The steps of the method proposed in this paper are as follows: First, the rating matrix of the data for processing is obtained in the recommendation system, which is often a sparse matrix. Then, the sparse matrix in the recommendation system is supplemented by the forward or backward strategies. Consequently, the similarity between the products is calculated using the supplemented sparse matrix and the idea of hesitant fuzzy sets, while the product-based recommendation is obtained according to the similarity. Finally, the algorithm is verified based on user recommendation, and the results indicate that the proposed method is very effective. The main innovations of this paper include two aspects. On the one hand, it proposes making up the sparse matrix through the forward or the backward strategies. It ensures that the similarity between the products is obtained without losing the rating information of the sparse matrix. The effective information of the rating matrix is maximized, thus providing a new approach for the sparse matrix processing and similarity discussion in the recommendation system. On the other hand, beginning from the inherent uncertainty in the recommendation system, the hesitant fuzzy set can solve the recommendation quality problem with the help of the processing tool of uncertain problems, which undoubtedly finds a new field for the study of hesitant fuzzy set.

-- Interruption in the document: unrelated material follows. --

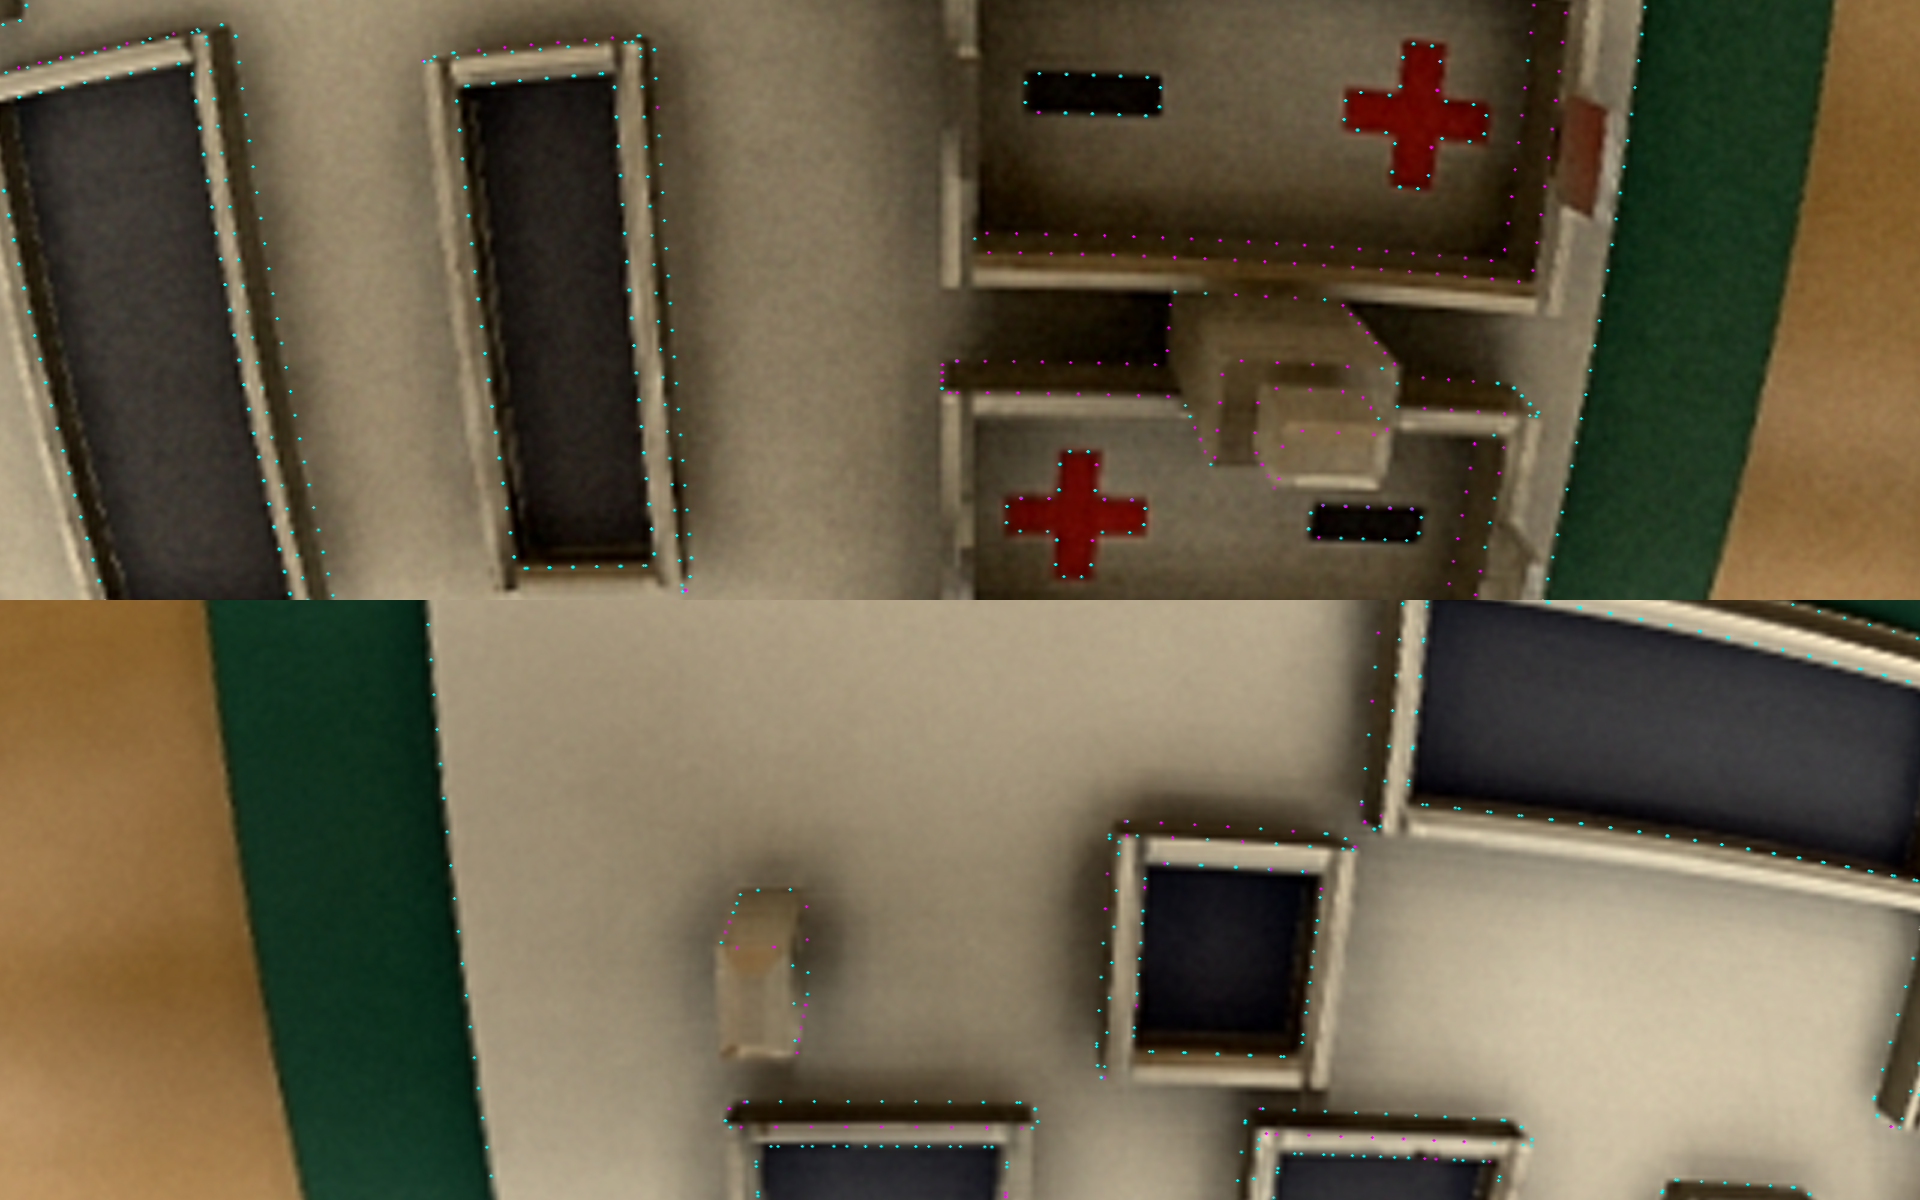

Nevertheless, there are still some problems in the research of this paper. First, this paper attempted to use hesitant fuzzy set theory to solve the complex problems in the recommendation system. Although there was a good docking between the two, the recommendation quality was compared only to a simple user-based recommendation, and the results may be inaccurate. Determining other more complex and accurate methods for comparison is one of the focuses of the authors’ subsequent work. Second, because the calculation of the whole dataset needs to be realized by computer programs, and this process cannot describe in detail how to use hesitant fuzzy sets for data conversion, this paper no longer shows the program code.